Quello che i ricercatori volevano dimostrare era se lo screening del PSA potesse essere d’aiuto per rilevare tumori della prostata negli uomini che risultano positivi alle mutazioni BRCA rispetto a quelli senza mutazioni. Circa 2.900 uomini di età compresa tra 45 e 69 anni sono stati reclutati e divisi in quattro gruppi: un gruppo positivo alla mutazione BRCA1, un gruppo positivo alla mutazione BRCA2 e due gruppi negativi per mutazioni in entrambi i geni. Gli uomini sono stati sottoposti a screening ogni anno per quattro anni e sono stati sottoposti a biopsia della prostata se i loro livelli di PSA erano superiori a 3,0 nanogrammi per decilitro di sangue.

In tutto 357 uomini sono stati sottoposti a biopsia e a 112 di loro è stato diagnosticato un tumore alla prostata. I portatori della mutazione BRCA2 avevano il maggior rischio di cancro: al 5,2% di loro era stata diagnosticata la malattia e la maggior parte dei loro tumori aveva caratteristiche a rischio di progressione intermedio o alto.

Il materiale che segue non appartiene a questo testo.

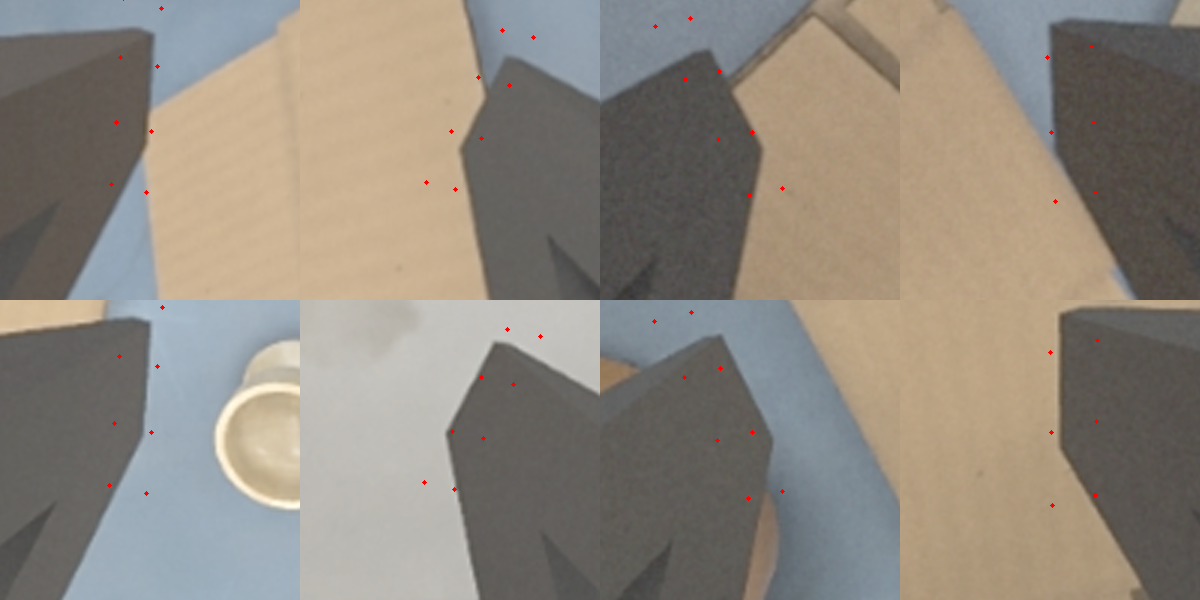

I portatori della mutazione BRCA1 avevano un rischio inferiore: al 3,4% di loro era stato diagnosticato un cancro alla prostata. E gli uomini che sono risultati negativi al test per le mutazioni BRCA1 e BRCA2 avevano il rischio più basso in generale, con tassi di diagnosi rispettivamente del 3,0% e del 2,7%.

Sulla base dei risultati è stato proposto agli organismi di regolamentazione di aggiornare le linee guida in modo che gli uomini con difetti di BRCA2 possano sottoporsi a uno screening regolare del PSA dopo i 40 anni.

Sulla base dei risultati osservati sembrerebbe che gli uomini dovrebbero considerare di sottoporsi al test per le mutazioni BRCA nelle seguenti condizioni:

  • Se c’è una storia di cancro alla prostata, al seno o alle ovaie nei parenti stretti, in particolare tra i membri più giovani
  • se altri membri della famiglia risultano positivi alle mutazioni BRCA1 o BRCA2
  • se sono di origine ebraica ashkenazita, poiché le mutazioni BRCA si verificano frequentemente in questa popolazione etnica.